According to newly released United Nations data, the number of civilians who were injured or killed in Afghanistan rose by 24 percent over the first half of 2014, compared to the same period in last year. In total, the United Nations Assistance Mission in Afghanistan (UNAMA) documented 1,564 civilian deaths and 3,289 injuries during the six-month span.

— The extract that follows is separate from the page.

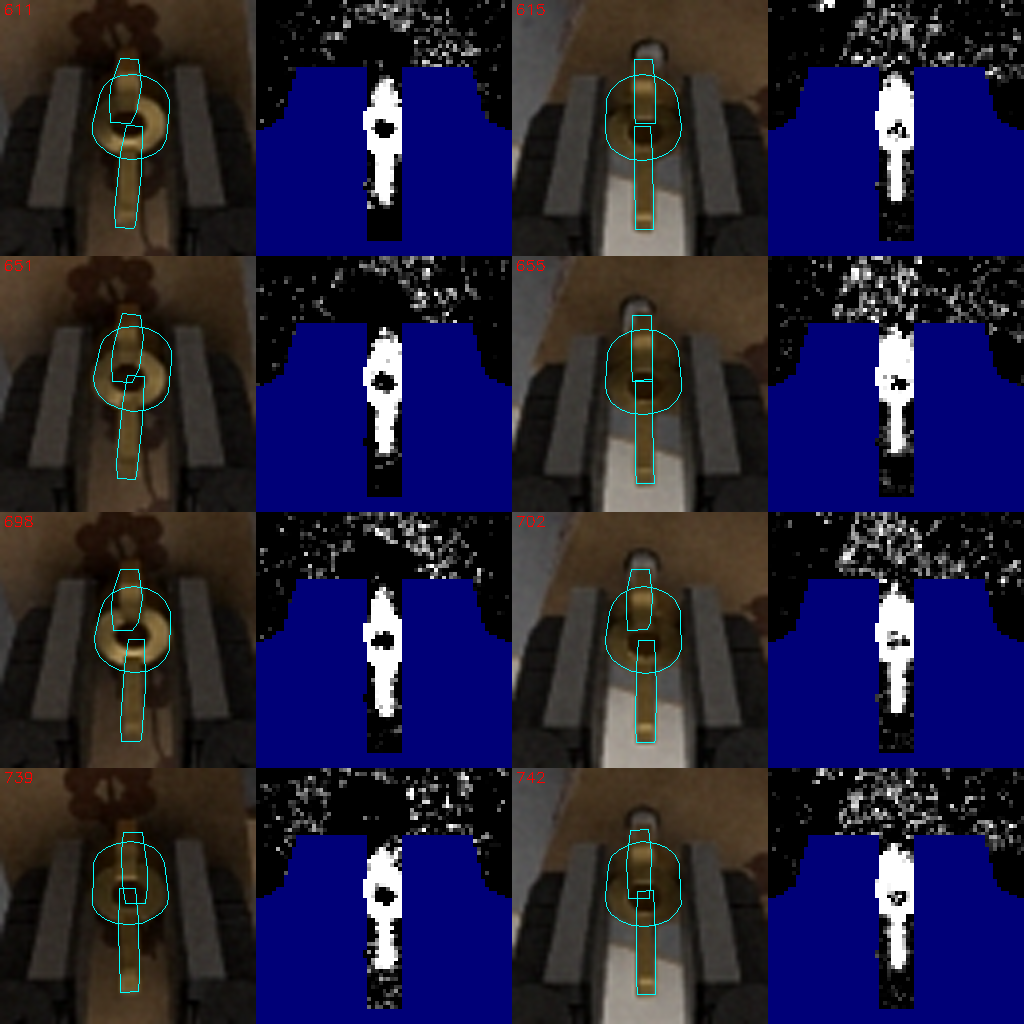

The U.N. data indicates that ground combat has overtaken improvised explosive devices (IEDs) as the leading cause of civilian deaths. Ground combat — which can include the use of mortars, rocket-propelled grenades, and small arms — was responsible for 39 percent of civilian deaths and injuries in 2014, accounting for 474 civilian deaths and 1,427 injuries. The number of casualties caused by ground combat rose 89 percent from the previous year.

Reading the same report, Keating highlights the particularly grave danger women and children are facing:

Child casualties more than doubled and the number of women casualties increased by 60 percent. The reason is the changing nature of the violence. For the first time, more civilians were killed by crossfire in battles between government and anti-government forces than by improvised explosive devices. Suicide attacks are also down this year. This means more violence is taking place in heavily populated areas where women and children are likely to be found. As one U.N. official put it, “the fight is increasingly taking place in communities, in public places, near playgrounds, and near the homes of ordinary Afghans.”